Historized SCD lookups with Range Queries in Kafka Streams
Introduction
About 5 years ago, while working for a client, I encountered an interesting problem related to lookups on slowly changing dimensions. As the project grew, it became apparent that historical events need to be linked to historical SCD data derived from Master Data. At the time all lookups were done using joins in Kafka Streams which require an exact match to fire, this would be “impossible” to do with historized data that was defined by a date range. I argued that this should still be possible in Kafka Streams with some data messaging but alas the label of “impossible” stuck and a solution using an external database to do these queries was chosen.

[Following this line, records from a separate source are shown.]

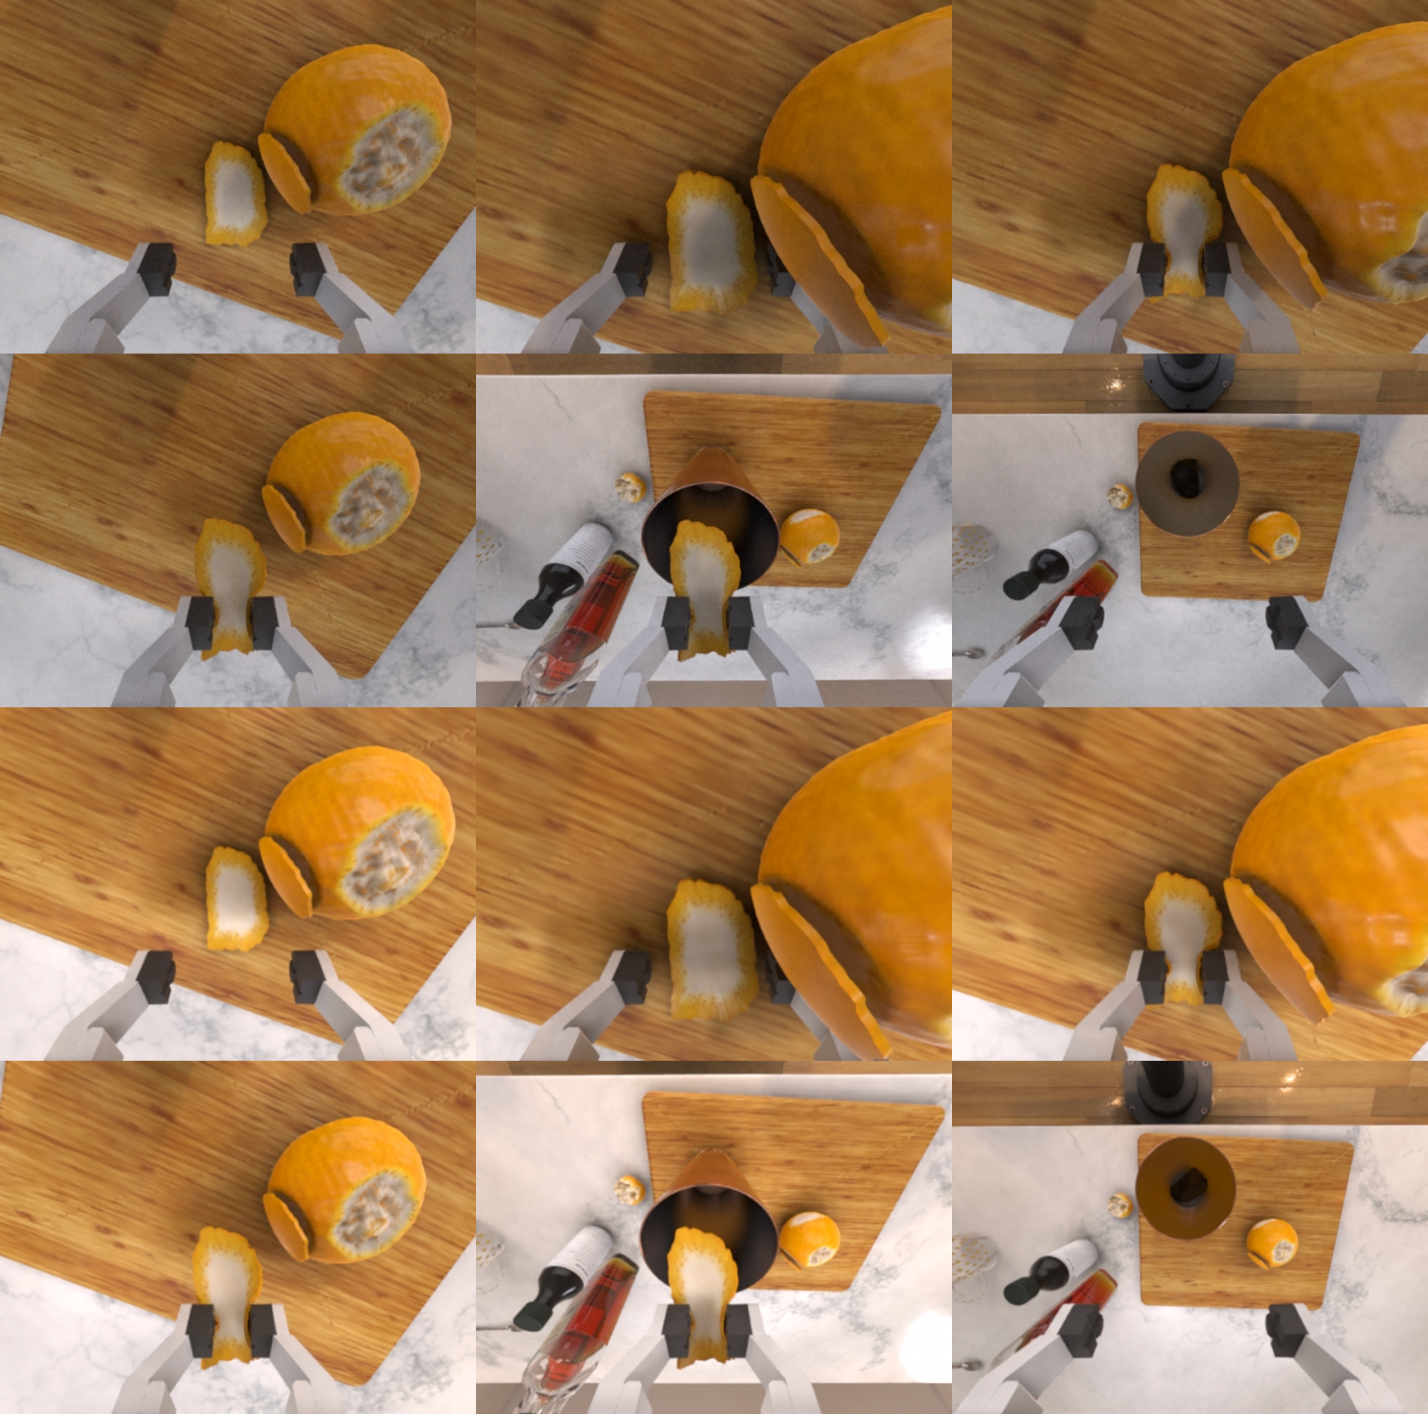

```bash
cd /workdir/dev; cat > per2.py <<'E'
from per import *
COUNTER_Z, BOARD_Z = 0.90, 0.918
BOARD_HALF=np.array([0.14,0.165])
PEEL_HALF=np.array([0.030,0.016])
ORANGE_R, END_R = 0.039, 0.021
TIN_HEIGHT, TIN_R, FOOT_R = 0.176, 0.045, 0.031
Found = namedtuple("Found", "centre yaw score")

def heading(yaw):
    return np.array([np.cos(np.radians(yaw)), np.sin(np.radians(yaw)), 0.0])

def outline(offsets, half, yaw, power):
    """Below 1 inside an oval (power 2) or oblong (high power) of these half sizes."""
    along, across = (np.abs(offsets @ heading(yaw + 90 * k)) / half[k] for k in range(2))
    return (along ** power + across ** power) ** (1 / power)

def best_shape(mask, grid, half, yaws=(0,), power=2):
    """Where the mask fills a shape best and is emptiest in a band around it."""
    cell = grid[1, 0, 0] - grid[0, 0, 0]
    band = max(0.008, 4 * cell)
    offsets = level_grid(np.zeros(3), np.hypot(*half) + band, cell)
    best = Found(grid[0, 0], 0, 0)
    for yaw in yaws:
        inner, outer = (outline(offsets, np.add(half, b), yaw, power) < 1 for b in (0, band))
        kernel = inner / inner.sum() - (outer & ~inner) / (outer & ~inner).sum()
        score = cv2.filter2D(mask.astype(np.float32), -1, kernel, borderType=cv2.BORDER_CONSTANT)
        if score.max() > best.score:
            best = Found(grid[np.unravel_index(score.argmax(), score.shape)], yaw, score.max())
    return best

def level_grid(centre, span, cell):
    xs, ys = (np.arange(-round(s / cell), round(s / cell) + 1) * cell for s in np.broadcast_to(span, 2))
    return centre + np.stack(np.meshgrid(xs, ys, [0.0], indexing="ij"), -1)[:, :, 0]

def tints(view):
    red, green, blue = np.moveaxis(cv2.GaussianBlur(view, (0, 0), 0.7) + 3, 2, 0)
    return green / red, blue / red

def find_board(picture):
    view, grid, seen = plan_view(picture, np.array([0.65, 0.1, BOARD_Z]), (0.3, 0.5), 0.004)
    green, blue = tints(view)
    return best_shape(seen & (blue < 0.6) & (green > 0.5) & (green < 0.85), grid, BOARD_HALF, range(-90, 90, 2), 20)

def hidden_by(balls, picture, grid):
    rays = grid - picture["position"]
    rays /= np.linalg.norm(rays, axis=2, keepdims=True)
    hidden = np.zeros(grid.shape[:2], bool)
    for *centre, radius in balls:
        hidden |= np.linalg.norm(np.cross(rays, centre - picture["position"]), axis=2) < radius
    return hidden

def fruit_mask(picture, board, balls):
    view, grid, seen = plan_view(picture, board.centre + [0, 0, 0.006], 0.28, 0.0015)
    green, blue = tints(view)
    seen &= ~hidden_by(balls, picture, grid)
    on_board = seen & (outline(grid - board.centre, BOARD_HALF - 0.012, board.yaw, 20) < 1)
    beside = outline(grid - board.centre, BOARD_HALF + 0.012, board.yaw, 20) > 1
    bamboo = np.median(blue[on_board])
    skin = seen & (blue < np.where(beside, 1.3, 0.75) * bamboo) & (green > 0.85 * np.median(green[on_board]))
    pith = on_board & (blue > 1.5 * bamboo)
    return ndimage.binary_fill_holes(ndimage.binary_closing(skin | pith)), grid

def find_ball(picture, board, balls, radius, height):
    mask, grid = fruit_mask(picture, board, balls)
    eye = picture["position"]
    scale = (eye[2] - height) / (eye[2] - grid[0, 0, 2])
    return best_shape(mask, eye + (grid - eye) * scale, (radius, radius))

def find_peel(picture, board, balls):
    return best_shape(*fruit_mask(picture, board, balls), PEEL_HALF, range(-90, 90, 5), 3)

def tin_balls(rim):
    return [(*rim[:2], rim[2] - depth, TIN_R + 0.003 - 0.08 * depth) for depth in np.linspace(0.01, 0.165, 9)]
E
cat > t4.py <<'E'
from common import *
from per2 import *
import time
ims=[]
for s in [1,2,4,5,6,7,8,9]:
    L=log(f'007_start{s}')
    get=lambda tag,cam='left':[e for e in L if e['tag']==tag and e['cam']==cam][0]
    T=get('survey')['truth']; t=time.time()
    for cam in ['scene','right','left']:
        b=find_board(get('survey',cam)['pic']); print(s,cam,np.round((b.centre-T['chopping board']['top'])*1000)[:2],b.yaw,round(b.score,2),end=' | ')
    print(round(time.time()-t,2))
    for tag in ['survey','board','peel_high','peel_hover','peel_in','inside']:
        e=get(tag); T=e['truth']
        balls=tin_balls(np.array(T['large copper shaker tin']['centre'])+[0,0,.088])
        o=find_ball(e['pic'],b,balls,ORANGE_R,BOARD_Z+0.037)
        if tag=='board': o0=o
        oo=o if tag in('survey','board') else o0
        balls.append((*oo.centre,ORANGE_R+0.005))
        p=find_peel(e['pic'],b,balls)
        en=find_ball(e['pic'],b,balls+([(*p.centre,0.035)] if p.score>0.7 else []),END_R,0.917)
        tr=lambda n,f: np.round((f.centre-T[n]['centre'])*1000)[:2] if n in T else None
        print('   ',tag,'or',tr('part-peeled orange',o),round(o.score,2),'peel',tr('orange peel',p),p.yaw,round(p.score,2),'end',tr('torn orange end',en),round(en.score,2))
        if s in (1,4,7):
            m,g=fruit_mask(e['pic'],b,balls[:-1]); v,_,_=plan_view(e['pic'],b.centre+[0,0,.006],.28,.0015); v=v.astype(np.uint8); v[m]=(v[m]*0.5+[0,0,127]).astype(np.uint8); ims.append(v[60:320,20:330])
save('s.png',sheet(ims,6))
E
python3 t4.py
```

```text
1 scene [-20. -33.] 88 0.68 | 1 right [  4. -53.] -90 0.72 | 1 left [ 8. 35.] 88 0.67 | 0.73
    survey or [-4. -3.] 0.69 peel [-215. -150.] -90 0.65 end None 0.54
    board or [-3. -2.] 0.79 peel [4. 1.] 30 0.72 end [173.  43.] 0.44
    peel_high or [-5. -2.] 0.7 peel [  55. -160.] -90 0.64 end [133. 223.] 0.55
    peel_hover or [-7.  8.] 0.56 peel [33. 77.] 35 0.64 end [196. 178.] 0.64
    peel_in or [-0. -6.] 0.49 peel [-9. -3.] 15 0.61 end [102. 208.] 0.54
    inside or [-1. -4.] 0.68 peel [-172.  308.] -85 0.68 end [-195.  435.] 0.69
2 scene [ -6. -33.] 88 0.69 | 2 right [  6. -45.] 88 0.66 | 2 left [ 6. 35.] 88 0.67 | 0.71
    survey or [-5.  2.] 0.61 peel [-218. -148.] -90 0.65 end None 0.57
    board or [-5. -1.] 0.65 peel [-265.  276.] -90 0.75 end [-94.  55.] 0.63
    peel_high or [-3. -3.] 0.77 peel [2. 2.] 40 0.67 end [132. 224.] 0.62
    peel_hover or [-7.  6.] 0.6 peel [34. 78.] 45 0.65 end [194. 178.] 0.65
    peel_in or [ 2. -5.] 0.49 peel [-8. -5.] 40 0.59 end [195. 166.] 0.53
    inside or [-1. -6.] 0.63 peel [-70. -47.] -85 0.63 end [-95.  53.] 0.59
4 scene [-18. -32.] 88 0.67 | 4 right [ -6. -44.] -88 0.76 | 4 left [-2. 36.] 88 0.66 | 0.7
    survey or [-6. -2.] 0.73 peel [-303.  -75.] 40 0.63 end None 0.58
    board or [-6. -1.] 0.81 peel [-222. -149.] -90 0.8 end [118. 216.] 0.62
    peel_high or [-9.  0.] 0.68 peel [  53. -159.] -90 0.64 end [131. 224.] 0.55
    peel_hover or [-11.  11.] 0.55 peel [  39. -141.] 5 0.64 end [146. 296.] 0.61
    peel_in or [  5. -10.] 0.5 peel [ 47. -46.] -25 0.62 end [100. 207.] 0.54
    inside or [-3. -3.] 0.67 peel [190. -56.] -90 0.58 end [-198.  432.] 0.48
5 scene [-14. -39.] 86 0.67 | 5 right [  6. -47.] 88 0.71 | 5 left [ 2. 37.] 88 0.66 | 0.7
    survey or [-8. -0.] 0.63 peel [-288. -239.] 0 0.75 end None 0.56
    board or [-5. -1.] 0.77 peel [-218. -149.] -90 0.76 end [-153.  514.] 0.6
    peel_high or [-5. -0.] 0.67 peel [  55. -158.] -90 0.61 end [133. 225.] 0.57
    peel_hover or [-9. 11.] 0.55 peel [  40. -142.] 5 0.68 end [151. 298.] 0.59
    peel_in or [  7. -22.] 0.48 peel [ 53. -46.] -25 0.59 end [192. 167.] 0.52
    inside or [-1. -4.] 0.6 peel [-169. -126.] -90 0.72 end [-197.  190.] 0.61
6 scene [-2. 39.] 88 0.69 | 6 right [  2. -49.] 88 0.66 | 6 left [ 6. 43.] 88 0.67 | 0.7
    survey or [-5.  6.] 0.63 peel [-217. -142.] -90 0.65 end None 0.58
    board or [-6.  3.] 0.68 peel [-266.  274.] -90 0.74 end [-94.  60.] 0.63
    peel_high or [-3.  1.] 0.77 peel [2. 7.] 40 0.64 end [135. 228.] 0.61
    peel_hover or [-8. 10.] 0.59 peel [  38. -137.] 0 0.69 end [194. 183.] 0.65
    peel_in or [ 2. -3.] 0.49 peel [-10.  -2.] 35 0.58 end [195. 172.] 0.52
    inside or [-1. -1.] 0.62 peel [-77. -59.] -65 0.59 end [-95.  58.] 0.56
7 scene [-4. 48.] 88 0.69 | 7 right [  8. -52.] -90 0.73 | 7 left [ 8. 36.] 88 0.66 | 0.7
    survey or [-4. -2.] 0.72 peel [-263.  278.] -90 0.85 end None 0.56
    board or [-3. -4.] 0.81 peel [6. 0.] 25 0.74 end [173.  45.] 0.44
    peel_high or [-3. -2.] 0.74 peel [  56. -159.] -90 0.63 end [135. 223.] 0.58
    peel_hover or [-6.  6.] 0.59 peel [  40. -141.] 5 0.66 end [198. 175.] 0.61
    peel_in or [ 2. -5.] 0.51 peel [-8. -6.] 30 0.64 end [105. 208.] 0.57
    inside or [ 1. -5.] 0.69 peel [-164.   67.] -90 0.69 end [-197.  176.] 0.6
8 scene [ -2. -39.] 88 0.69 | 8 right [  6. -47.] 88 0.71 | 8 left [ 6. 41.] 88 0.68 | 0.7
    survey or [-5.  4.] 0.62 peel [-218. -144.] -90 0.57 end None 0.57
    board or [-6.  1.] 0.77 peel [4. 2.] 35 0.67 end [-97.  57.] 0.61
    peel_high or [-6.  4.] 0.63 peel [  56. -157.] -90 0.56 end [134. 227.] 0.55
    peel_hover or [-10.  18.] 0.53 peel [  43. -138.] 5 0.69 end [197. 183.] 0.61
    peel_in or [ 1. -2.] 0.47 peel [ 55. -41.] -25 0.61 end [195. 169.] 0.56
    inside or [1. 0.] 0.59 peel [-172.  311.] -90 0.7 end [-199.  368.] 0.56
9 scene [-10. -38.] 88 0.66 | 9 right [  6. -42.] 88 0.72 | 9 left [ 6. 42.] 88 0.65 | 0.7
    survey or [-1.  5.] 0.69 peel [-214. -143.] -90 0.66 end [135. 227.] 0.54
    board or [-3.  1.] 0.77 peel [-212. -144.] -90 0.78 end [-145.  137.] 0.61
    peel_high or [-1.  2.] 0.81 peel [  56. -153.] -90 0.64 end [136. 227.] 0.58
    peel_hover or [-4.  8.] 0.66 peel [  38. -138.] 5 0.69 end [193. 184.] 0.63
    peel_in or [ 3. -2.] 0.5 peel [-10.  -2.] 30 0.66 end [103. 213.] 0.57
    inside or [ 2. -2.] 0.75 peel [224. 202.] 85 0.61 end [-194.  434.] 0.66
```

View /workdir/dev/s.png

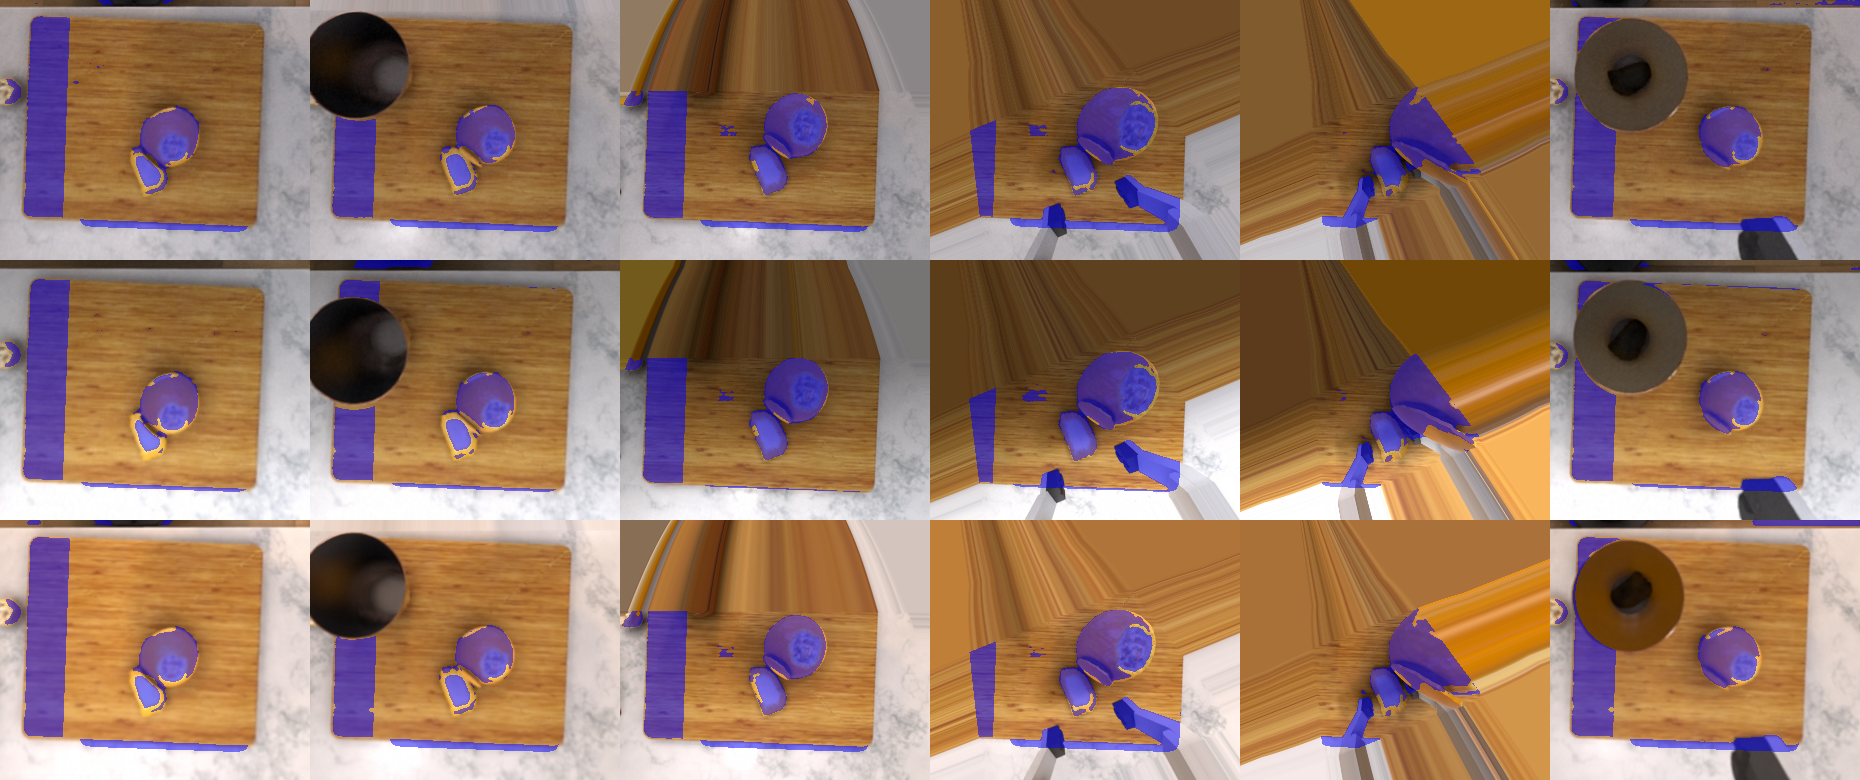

While there is nothing wrong with the external database approach, there are clear benefits to not leaving the Kafka Streams framework, mainly:
- transaction support
- faster query times
- lazy evaluated iterator instead of db cursor
- OOM safety
- less operational risk
Hence here I am, 5 years later while between contracts, showing how this can be done and highlighting an underutilized and misunderstood feature of Kafka Streams: Range Queries.
The Problem
Slowly Changing Dimensions change over time and are therefore valid within a certain time range. When processing historical events we need to link with the SCD that is valid during the time period of the historical event. We therefore can model the SCD as the following:
In the graphic above we have 4 date events for Key1 modeled in blue and 4 date events for Key2 modeled in red. They can overlap but for demonstration purposes it is easier to show them separately.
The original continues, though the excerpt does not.